According to Equations (2) and (3), when the expansion angle is 45° < α < 180°, the pressure drop of exhaust flowing through the inlet cone is not affected by the expansion angle. The larger the expansion ratio is, the greater the pressure drop is. When the outer diameter and the length of the filter element remain unchanged, the number changing of the nested layers of the filter element does not affect the expansion ratio of cross sections 2–3 in the inlet cone shown in Figure 2. Therefore, the pressure drop ΔP_jk of the exhaust flow passing through the expansion section of the NC-DCP GPF with different nested layers is the same.

According to Equations (2) and (4), the pressure drop of gas passing through the outlet cone increases with an increased contraction ratio D/d when the contraction angle α of the outlet cone is constant. As shown in Figure 3, the contraction ratio D/d of the outlet cone increases with an increased number of nested layers in the filter element.
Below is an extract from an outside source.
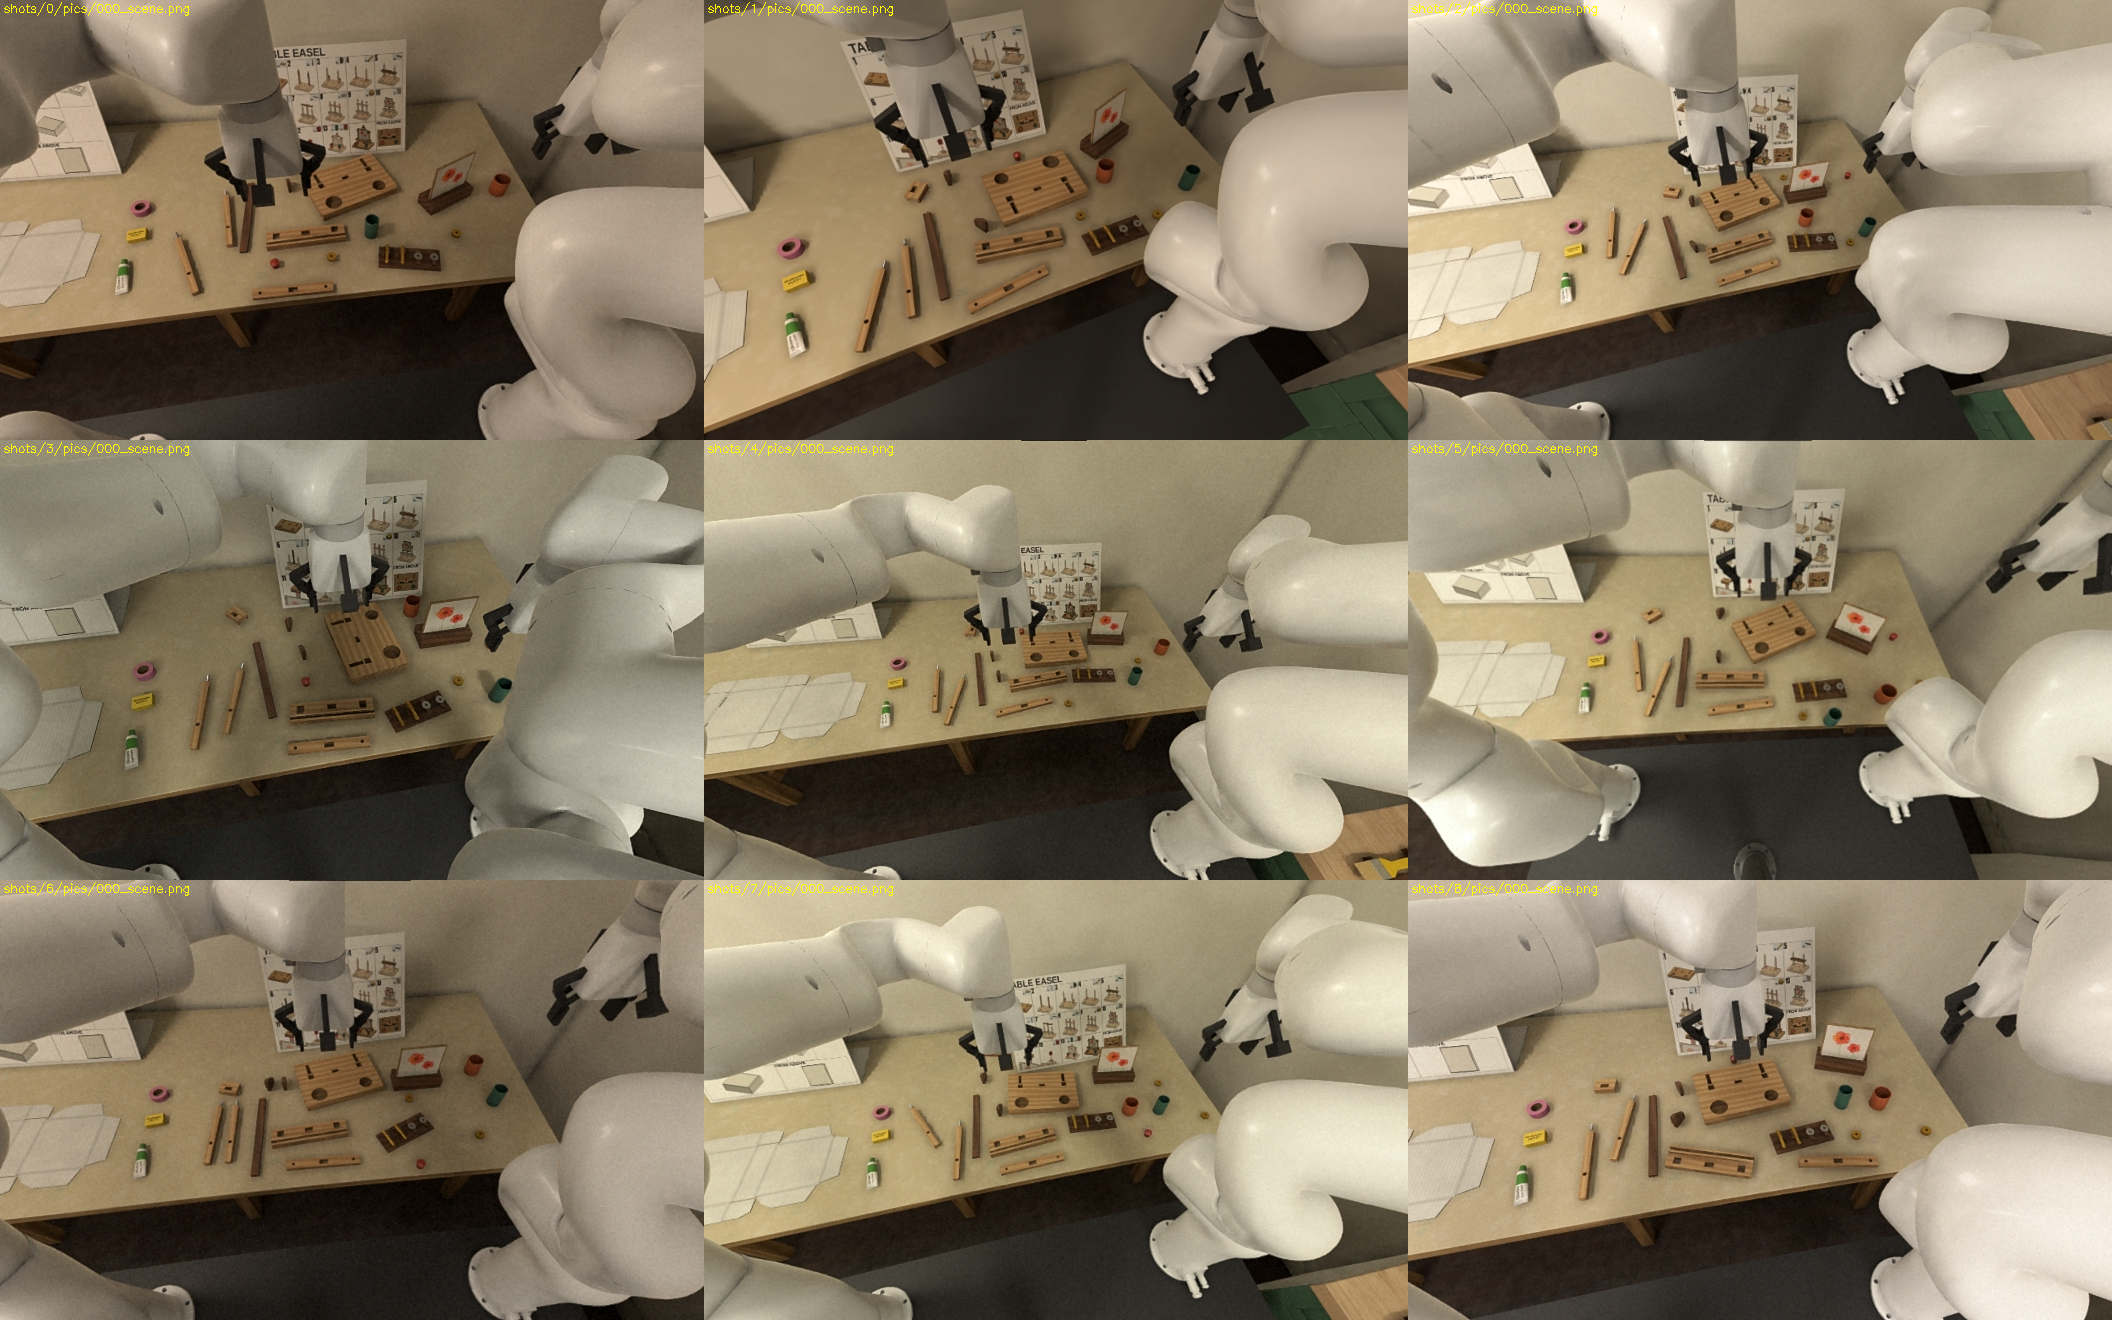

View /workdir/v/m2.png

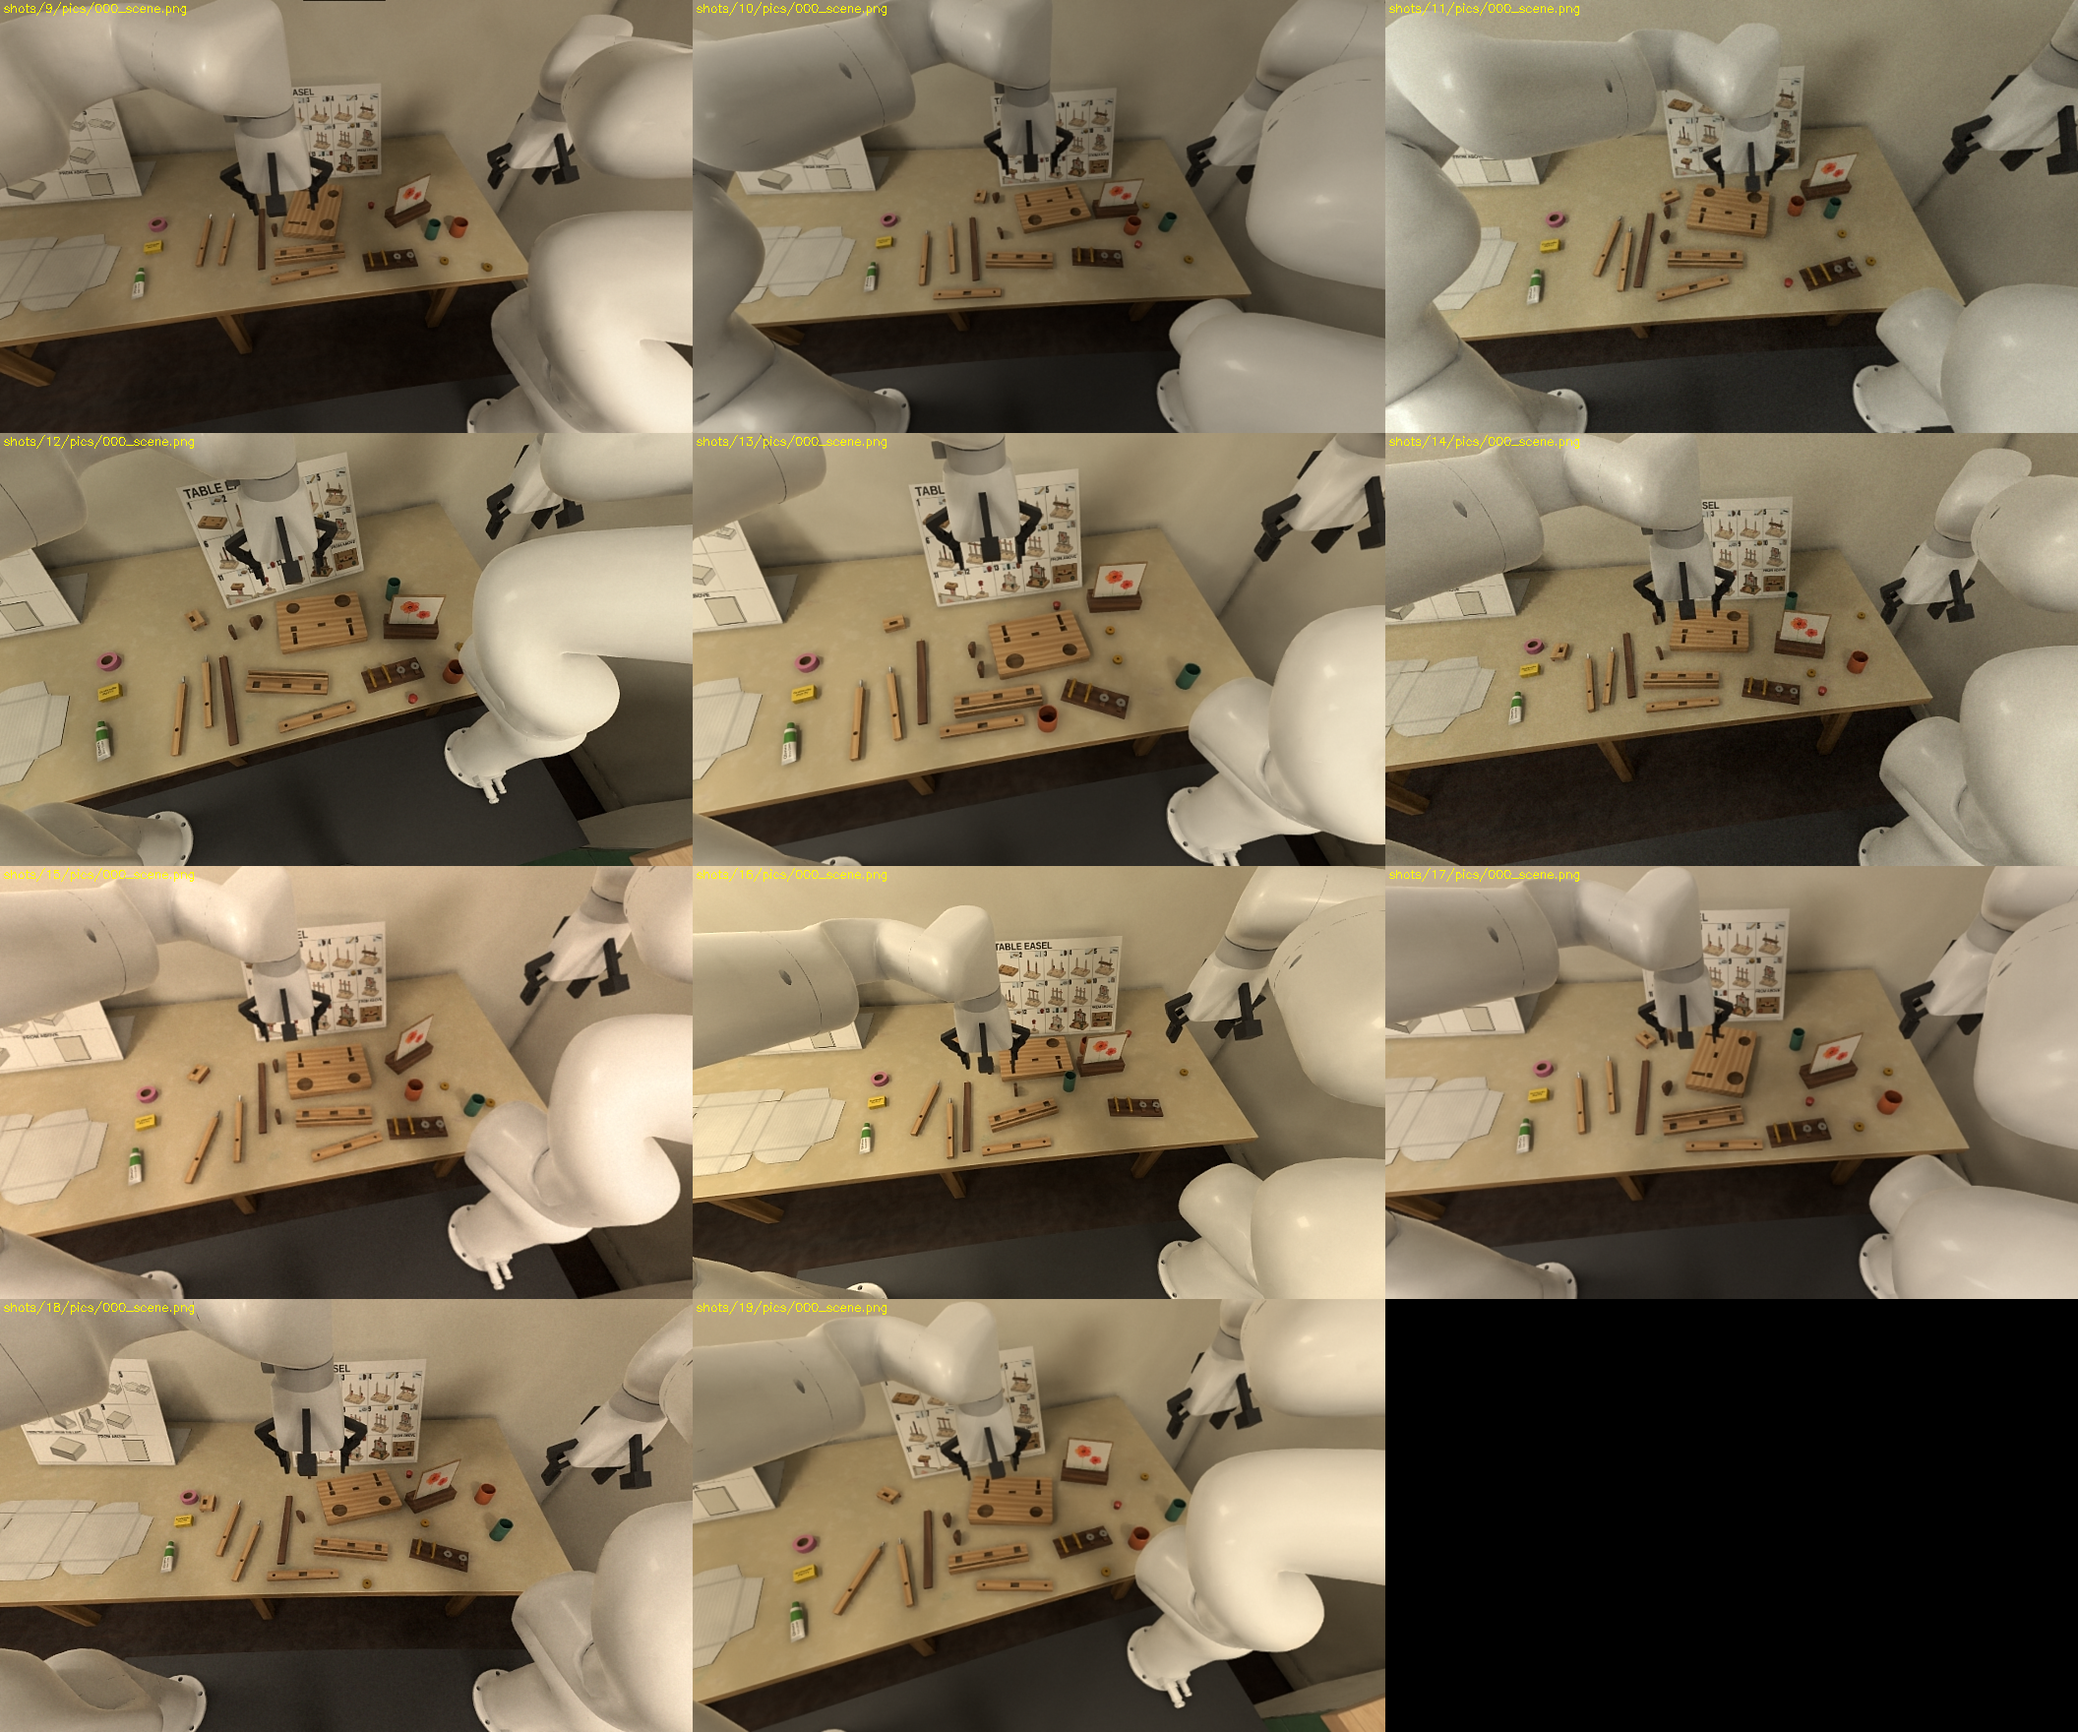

Therefore, using fewer nested layers is beneficial to reduce the pressure drop (ΔP_js) of the gas passing through the outlet cone of the NC-DCP GPF.

The pressure drop along the annular channel of the exhaust flow through the NC-DCP GPF filter can be calculated via the following Equation (5):

$$\Delta P_L=\lambda \frac{L}{d_e}\frac{\rho V_L^2}{2}$$

(5)

where λ, L, ρ, and V_L are the frictional resistance coefficient, the length, the density and the average velocity of the exhaust flow through the annular channel, respectively, d_e is the equivalent diameter of the annular channel, which is four times that of the hydraulic radius, and d_e = 2(R − r) for an annular channel with internal and external radius r and R, respectively.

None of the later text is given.